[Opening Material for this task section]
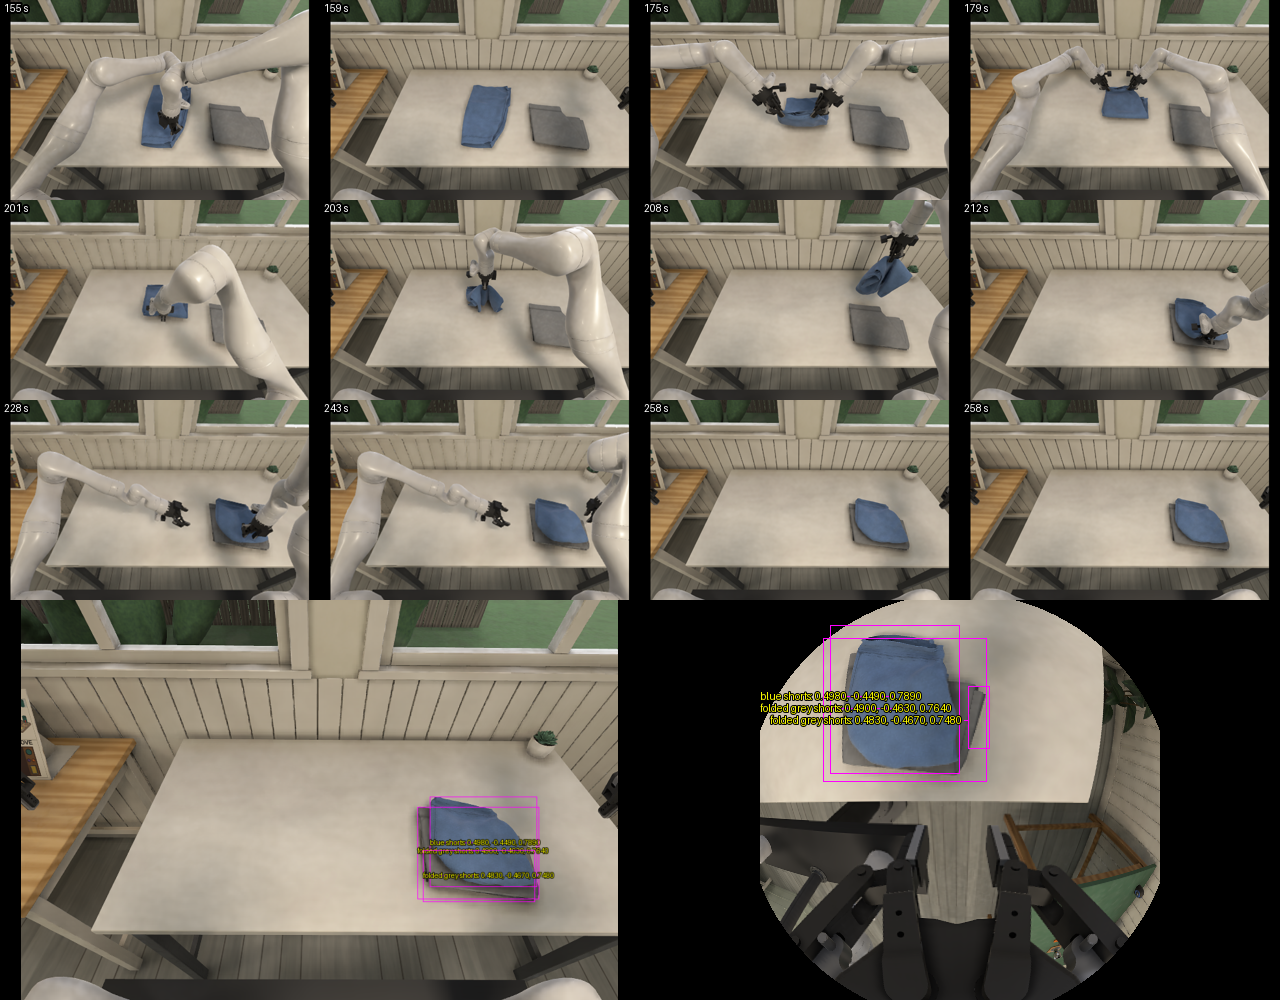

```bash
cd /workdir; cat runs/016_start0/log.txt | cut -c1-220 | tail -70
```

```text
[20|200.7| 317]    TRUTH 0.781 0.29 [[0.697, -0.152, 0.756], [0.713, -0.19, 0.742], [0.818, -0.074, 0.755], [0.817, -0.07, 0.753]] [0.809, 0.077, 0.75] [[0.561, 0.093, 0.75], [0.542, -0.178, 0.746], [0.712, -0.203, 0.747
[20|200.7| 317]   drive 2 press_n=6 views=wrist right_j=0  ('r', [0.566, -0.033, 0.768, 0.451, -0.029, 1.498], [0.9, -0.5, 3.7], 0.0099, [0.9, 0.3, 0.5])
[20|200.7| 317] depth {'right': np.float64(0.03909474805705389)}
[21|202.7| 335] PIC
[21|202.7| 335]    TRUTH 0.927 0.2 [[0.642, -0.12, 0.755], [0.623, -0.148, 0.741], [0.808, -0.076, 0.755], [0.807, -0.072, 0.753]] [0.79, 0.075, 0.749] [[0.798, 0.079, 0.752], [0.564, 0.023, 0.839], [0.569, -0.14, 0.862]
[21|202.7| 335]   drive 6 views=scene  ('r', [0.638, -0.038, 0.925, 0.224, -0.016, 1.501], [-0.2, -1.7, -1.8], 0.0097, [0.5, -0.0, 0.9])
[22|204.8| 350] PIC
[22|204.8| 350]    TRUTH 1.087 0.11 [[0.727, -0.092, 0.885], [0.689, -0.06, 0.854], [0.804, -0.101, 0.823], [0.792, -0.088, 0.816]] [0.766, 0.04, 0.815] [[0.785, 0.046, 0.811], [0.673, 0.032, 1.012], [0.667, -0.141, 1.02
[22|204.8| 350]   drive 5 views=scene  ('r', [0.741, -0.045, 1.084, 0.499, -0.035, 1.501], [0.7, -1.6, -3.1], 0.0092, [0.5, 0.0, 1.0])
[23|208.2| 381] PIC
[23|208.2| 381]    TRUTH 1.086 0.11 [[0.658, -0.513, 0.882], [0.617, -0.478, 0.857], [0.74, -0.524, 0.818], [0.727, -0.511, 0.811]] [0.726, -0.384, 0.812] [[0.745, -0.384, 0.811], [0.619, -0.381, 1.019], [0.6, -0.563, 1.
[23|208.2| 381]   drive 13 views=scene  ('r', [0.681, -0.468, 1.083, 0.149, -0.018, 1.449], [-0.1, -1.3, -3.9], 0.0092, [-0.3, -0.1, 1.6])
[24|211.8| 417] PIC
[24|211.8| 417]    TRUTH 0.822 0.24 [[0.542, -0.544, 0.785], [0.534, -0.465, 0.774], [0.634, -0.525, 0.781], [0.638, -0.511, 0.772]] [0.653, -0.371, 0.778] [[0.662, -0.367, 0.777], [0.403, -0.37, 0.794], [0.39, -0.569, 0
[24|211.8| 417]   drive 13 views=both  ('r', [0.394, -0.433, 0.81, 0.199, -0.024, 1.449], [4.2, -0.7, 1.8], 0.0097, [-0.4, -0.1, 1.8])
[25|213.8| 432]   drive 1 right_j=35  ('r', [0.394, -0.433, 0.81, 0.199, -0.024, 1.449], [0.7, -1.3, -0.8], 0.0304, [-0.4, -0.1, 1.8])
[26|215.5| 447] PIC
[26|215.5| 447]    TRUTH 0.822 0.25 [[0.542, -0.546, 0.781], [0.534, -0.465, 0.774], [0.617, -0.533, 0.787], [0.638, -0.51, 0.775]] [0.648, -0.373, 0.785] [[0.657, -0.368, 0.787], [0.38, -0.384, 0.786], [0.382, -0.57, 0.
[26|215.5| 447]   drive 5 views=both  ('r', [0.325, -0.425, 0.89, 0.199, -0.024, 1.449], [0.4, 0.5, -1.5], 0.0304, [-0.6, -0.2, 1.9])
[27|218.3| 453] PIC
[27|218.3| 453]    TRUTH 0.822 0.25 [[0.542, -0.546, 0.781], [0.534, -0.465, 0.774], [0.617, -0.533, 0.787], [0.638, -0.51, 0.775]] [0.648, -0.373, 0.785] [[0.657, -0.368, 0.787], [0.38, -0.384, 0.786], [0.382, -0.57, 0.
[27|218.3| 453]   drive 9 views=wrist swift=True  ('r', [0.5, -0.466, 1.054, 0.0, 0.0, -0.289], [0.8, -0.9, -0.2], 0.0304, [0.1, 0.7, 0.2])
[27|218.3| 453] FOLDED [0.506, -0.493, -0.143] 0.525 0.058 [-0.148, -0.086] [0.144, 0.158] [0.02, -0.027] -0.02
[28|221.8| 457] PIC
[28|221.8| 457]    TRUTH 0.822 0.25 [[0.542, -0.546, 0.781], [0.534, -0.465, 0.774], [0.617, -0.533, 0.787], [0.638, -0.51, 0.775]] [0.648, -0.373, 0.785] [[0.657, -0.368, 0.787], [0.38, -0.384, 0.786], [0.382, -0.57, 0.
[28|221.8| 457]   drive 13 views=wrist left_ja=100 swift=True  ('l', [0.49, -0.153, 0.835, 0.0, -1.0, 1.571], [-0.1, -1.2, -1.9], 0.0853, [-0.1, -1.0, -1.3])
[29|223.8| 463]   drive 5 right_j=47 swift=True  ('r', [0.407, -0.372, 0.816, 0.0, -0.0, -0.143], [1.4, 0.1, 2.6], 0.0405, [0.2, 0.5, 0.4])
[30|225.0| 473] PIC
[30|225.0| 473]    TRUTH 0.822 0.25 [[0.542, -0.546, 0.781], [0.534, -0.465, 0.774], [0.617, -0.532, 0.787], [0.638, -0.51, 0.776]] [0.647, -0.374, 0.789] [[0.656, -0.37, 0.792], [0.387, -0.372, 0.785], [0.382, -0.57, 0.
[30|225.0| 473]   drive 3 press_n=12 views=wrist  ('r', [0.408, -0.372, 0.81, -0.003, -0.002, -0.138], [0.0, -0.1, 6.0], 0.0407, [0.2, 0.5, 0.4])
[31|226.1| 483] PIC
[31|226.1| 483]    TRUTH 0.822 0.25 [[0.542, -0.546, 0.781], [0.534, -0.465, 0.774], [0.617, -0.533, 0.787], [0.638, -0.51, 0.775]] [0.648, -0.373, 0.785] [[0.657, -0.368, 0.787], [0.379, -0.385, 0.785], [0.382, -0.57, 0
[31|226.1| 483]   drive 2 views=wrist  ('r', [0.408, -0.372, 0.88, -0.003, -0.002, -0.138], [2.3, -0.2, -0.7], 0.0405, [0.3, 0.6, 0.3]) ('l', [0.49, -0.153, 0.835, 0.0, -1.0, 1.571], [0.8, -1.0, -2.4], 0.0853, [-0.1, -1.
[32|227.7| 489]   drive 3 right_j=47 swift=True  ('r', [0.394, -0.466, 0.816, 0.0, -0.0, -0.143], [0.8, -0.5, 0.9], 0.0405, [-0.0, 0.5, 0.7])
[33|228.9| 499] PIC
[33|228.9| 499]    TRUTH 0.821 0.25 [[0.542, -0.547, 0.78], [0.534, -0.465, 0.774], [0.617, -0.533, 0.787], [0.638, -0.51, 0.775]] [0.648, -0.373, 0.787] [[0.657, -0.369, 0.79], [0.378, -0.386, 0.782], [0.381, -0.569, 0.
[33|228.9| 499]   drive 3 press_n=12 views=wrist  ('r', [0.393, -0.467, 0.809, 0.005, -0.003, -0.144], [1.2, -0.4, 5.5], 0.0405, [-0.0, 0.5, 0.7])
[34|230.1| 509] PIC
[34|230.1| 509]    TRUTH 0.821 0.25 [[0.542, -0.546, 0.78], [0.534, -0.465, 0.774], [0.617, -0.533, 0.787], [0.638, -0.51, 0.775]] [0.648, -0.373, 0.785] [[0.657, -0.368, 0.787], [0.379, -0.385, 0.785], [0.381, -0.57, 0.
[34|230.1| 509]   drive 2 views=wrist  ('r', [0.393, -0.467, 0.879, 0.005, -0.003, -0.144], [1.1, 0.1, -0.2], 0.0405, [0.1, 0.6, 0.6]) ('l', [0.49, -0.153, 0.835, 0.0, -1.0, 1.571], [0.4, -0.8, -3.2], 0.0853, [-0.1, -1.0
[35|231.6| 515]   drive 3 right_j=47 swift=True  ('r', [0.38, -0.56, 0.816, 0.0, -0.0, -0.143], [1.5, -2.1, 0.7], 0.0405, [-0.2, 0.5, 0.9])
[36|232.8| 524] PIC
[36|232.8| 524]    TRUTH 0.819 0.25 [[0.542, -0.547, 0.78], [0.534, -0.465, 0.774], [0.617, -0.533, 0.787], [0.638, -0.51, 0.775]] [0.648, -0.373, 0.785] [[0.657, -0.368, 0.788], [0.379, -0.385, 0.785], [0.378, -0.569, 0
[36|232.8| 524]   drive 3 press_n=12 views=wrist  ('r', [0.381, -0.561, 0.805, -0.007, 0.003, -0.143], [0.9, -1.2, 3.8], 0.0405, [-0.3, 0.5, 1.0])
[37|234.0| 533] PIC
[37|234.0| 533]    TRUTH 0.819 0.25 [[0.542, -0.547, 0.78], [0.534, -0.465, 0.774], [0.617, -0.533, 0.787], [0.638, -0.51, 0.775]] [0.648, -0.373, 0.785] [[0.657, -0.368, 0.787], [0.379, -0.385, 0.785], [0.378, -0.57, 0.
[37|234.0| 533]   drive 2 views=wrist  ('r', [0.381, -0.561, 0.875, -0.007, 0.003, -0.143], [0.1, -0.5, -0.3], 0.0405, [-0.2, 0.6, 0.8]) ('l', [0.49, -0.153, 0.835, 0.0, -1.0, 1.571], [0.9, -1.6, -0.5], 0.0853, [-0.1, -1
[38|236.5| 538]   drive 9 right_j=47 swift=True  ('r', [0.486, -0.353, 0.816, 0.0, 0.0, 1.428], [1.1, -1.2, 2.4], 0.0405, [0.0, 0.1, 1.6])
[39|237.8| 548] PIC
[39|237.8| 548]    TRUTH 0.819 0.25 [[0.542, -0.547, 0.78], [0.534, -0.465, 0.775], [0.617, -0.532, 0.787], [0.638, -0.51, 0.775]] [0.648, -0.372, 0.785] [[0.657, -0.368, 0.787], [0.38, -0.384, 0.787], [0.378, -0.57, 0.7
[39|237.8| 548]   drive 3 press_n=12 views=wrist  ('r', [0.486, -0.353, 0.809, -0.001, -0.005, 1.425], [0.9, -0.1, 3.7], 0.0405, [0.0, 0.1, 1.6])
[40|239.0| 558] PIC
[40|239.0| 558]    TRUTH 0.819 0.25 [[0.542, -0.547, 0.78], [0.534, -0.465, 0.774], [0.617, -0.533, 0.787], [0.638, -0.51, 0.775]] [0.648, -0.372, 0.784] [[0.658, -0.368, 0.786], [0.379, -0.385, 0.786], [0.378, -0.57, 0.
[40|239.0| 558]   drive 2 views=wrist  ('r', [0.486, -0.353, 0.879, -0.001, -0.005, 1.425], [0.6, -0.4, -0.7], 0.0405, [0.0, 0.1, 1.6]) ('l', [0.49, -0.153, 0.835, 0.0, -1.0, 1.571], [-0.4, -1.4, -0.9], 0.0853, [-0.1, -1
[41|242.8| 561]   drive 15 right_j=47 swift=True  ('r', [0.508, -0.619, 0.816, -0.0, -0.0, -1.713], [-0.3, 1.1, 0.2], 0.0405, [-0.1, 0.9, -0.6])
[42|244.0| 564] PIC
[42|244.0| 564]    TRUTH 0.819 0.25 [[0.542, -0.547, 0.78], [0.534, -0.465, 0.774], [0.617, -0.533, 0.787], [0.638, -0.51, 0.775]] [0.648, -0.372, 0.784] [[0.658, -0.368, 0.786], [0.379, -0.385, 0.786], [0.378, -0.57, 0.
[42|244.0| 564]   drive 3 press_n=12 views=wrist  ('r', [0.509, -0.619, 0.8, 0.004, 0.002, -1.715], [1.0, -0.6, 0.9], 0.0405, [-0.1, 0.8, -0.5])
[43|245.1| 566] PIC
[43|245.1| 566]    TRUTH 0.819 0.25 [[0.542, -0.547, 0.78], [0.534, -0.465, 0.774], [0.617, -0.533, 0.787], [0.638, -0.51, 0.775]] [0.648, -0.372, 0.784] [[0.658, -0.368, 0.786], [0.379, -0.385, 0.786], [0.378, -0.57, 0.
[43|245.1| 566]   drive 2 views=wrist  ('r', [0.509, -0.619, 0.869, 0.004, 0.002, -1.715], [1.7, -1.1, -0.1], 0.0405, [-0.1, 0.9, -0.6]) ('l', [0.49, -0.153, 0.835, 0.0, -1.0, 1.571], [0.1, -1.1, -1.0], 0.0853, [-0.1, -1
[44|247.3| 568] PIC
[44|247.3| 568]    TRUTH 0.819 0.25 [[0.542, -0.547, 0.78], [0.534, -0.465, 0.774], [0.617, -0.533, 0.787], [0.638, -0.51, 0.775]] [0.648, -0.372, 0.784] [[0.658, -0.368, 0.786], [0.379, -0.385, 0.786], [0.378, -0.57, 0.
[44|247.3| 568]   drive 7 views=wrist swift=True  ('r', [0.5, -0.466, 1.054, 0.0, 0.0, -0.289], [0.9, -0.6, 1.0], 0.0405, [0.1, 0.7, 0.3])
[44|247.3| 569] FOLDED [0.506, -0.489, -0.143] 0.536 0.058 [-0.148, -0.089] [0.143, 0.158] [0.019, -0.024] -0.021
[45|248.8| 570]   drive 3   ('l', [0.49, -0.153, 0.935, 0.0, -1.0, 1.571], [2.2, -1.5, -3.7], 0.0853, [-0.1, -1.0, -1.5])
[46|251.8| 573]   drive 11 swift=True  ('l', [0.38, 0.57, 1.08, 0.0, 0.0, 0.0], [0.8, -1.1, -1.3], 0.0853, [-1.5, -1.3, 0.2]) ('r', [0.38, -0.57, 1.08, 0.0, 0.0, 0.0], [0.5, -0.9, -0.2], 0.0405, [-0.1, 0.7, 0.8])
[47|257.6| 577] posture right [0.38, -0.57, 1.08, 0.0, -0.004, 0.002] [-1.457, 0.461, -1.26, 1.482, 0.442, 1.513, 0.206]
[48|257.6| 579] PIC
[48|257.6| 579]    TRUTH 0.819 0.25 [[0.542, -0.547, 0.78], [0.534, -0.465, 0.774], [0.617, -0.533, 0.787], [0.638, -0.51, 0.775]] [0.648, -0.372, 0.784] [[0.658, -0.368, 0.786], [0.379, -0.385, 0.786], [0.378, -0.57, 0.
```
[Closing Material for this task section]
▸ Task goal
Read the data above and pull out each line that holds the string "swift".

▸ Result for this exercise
[27|218.3| 453]   drive 9 views=wrist swift=True  ('r', [0.5, -0.466, 1.054, 0.0, 0.0, -0.289], [0.8, -0.9, -0.2], 0.0304, [0.1, 0.7, 0.2])
[28|221.8| 457]   drive 13 views=wrist left_ja=100 swift=True  ('l', [0.49, -0.153, 0.835, 0.0, -1.0, 1.571], [-0.1, -1.2, -1.9], 0.0853, [-0.1, -1.0, -1.3])
[29|223.8| 463]   drive 5 right_j=47 swift=True  ('r', [0.407, -0.372, 0.816, 0.0, -0.0, -0.143], [1.4, 0.1, 2.6], 0.0405, [0.2, 0.5, 0.4])
[32|227.7| 489]   drive 3 right_j=47 swift=True  ('r', [0.394, -0.466, 0.816, 0.0, -0.0, -0.143], [0.8, -0.5, 0.9], 0.0405, [-0.0, 0.5, 0.7])
[35|231.6| 515]   drive 3 right_j=47 swift=True  ('r', [0.38, -0.56, 0.816, 0.0, -0.0, -0.143], [1.5, -2.1, 0.7], 0.0405, [-0.2, 0.5, 0.9])
[38|236.5| 538]   drive 9 right_j=47 swift=True  ('r', [0.486, -0.353, 0.816, 0.0, 0.0, 1.428], [1.1, -1.2, 2.4], 0.0405, [0.0, 0.1, 1.6])
[41|242.8| 561]   drive 15 right_j=47 swift=True  ('r', [0.508, -0.619, 0.816, -0.0, -0.0, -1.713], [-0.3, 1.1, 0.2], 0.0405, [-0.1, 0.9, -0.6])
[44|247.3| 568]   drive 7 views=wrist swift=True  ('r', [0.5, -0.466, 1.054, 0.0, 0.0, -0.289], [0.9, -0.6, 1.0], 0.0405, [0.1, 0.7, 0.3])
[46|251.8| 573]   drive 11 swift=True  ('l', [0.38, 0.57, 1.08, 0.0, 0.0, 0.0], [0.8, -1.1, -1.3], 0.0853, [-1.5, -1.3, 0.2]) ('r', [0.38, -0.57, 1.08, 0.0, 0.0, 0.0], [0.5, -0.9, -0.2], 0.0405, [-0.1, 0.7, 0.8])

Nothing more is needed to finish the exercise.